Esta diferente inversión inicial es la posible causa de que cada sexo adopte un rol distinto en la reproducción, como puede ser que la hembra dedique más esfuerzos a cuidar de la descendencia y que sea más selectiva a la hora de elegir pareja, mientras que el macho adopta un comportamiento más territorial o desarrolla ornamentos para atraer a las hembras, tal como explica Enrique Turiégano, biólogo de la Universidad Autónoma de Madrid, que estudia la evolución en relación con la selección sexual: «Aún con una cierta probabilidad de error, un biólogo puede saber, por el tamaño de los gametos, si un individuo a lo largo de su vida dedicará más o menos tiempo a cuidar a su descendencia», resume.

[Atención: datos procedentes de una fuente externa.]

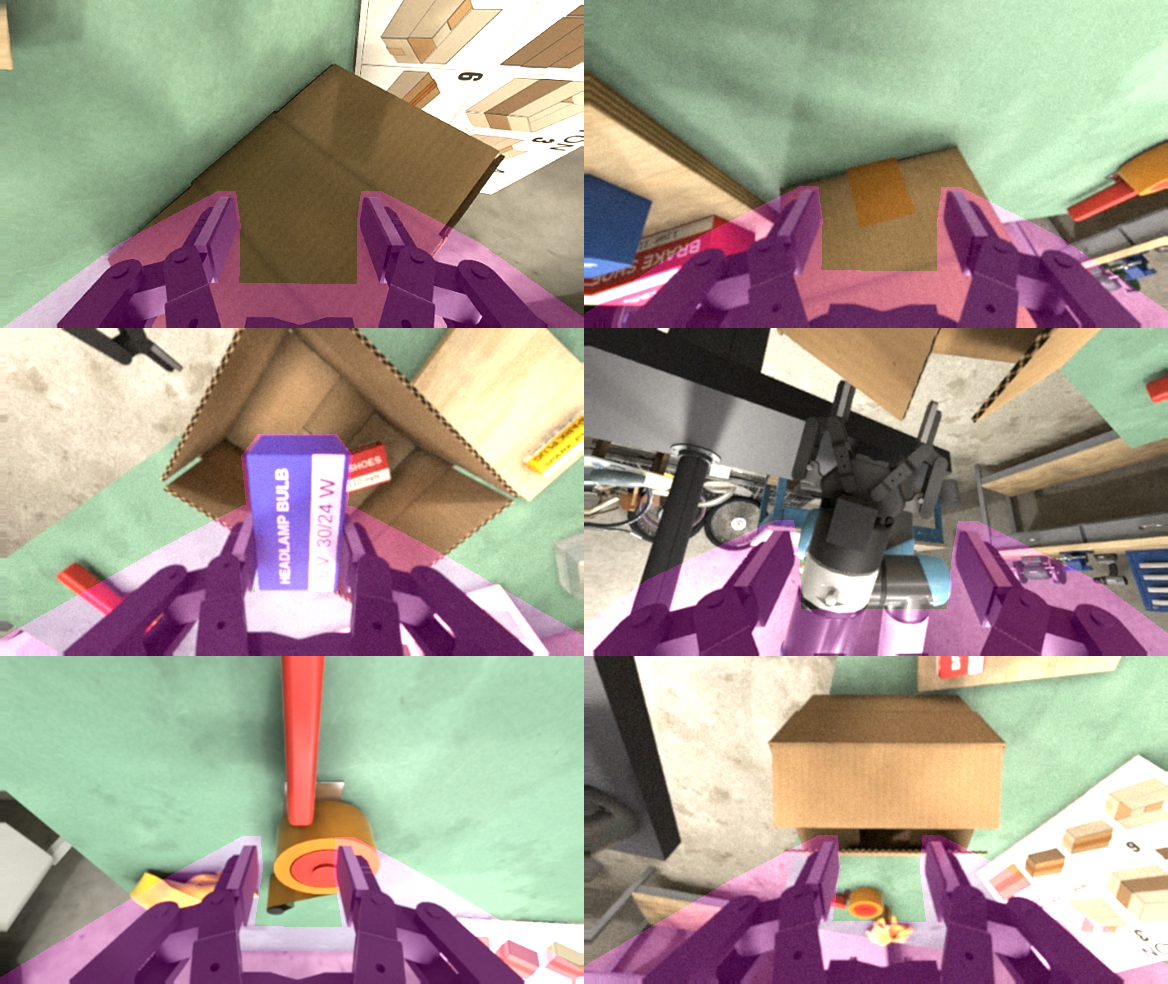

Esta diferencia inicial tuvo impacto en casi todos los animales y marcó cuál sería su comportamiento hacia las crías. Si los machos eran más negligentes, las hembras eran más cuidadosas. Pero la relación coste-beneficio influyó en más aspectos del cuidado parental. En aquellos casos en que el ambiente es tan peligroso que los progenitores no pueden hacer mucho, los animales apuestan por producir mucha descendencia y no darles ningún cuidado. En otros casos, la única salida es protegerla, y para ello, como ocurre a veces en primates y aves, el macho cumple un papel fundamental, proporcionando comida, protegiendo el territorio o construyendo el nido. Lo cierto es que la variedad de estrategias es tanta como especies existen.
Humanos y animales
Pero quizás humanos y animales tienen más en común de lo que parece a simple vista. La bióloga Lucía Gandarillas, cuidadora de gorilas en el Parque de la Naturaleza de Cabárceno, así lo sugiere:«Las gorilas tienen un instinto maternal muy desarrollado. Son muy protectoras y cuidadosas y se dedican todo el tiempo al bebé, tanto que a veces dejan de comer». Pero en ellos, como pasa en humanos, el instinto no lo es todo. Sin el apoyo de la familia, aquellas mamás primerizas que no se han criado con su madre, no saben cuidar a su bebé. «Aprenden a ser madres porque han sido hijas», concluye Lucía.